The Illini missed their first 12 shots of the second half and went eight minutes without scoring a field goal to fall behind 53-44.
It was like watching a cold front move in after a sizzling summer day.
The Illini scored at a blistering rate to start the game, revving up the crowd with 29 points in the first nine minutes for a 29-15 lead.
They shot only 25.9% in the second half and 36.1% for the game. They made only 2 of 9 3-pointers after halftime.
3. Illinois can’t whiff at the free throw line.
Underwood correctly compared the Illini’s missed free throws to turnovers.
Illinois made only 14 of 24 free throws, while the Terrapins made 13 of 15. That’s 10 points they coughed up.
“You can’t miss free throws against the eighth-best team in the nation,” Underwood said. “Those are momentum plays.”

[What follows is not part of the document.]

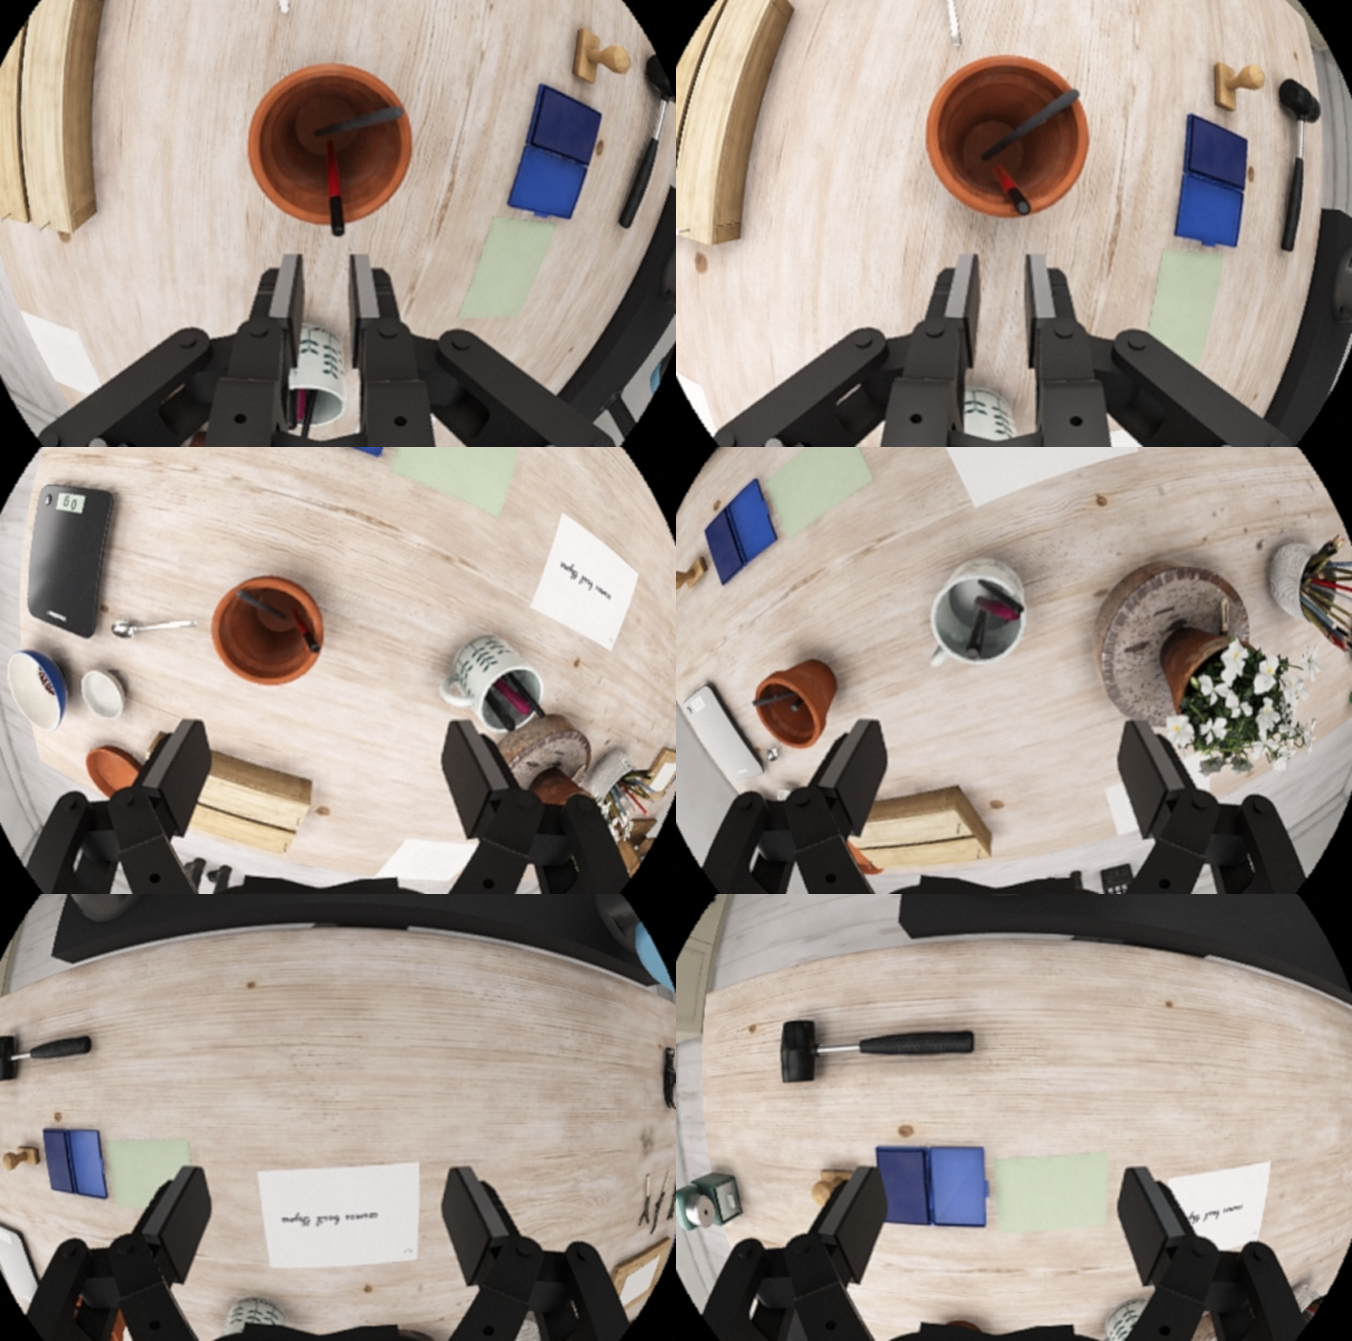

He said it takes a certain level of concentration for players to make free throws. Clearly the Illini were lacking at the line.
Giorgi Bezhanishvili missed all four of his free-throw attempts. He has made only 8 of 14 (57.1%) in Big Ten play. Kofi Cockburn made 7 of 10.
The Illini have three players who shoot worse than 70% at the line: Cockburn at 68.1%, Bezhanishvili at 64.4% and 65.4% from Kipper Nichols. They came into the game averaging 74% as a team but shot 58% against the Terps.
4. Pressure is building on Illinois.
This five-game stretch has long stood out on Illinois’ schedule.
An eight-game stretch has long stood out as the toughest part of Illinois’ schedule. They won the first three, at Purdue and Michigan and at home against Minnesota, but have dropped their last two at Iowa and at home against Maryland.
Illinois and the Terrapins came into the game tied for first place in the Big Ten. Now Maryland stands alone in first place with the Illini tied for second with their next opponent, Michigan State.
The glass-half-full perspective looks at Tuesday’s game in Champaign against the No. 11 Spartans as an opportunity to regain footing and avoid losing all the feel-good vibes from its strong start to conference play that included a seven-game winning streak that preceded the Iowa loss.
The Illini conclude the stretch with a week on the road at Rutgers and No. 22 Penn State.
A two-game losing streak is bearable. But is a longer losing streak?
The end goal for Illinois is still a strong seed for the Big Ten Tournament and an NCAA Tournament appearance, goals that are still well within reach.
Illinois’ DeMonte Williams shoots a 3-pointer against Maryland on Friday in Champaign.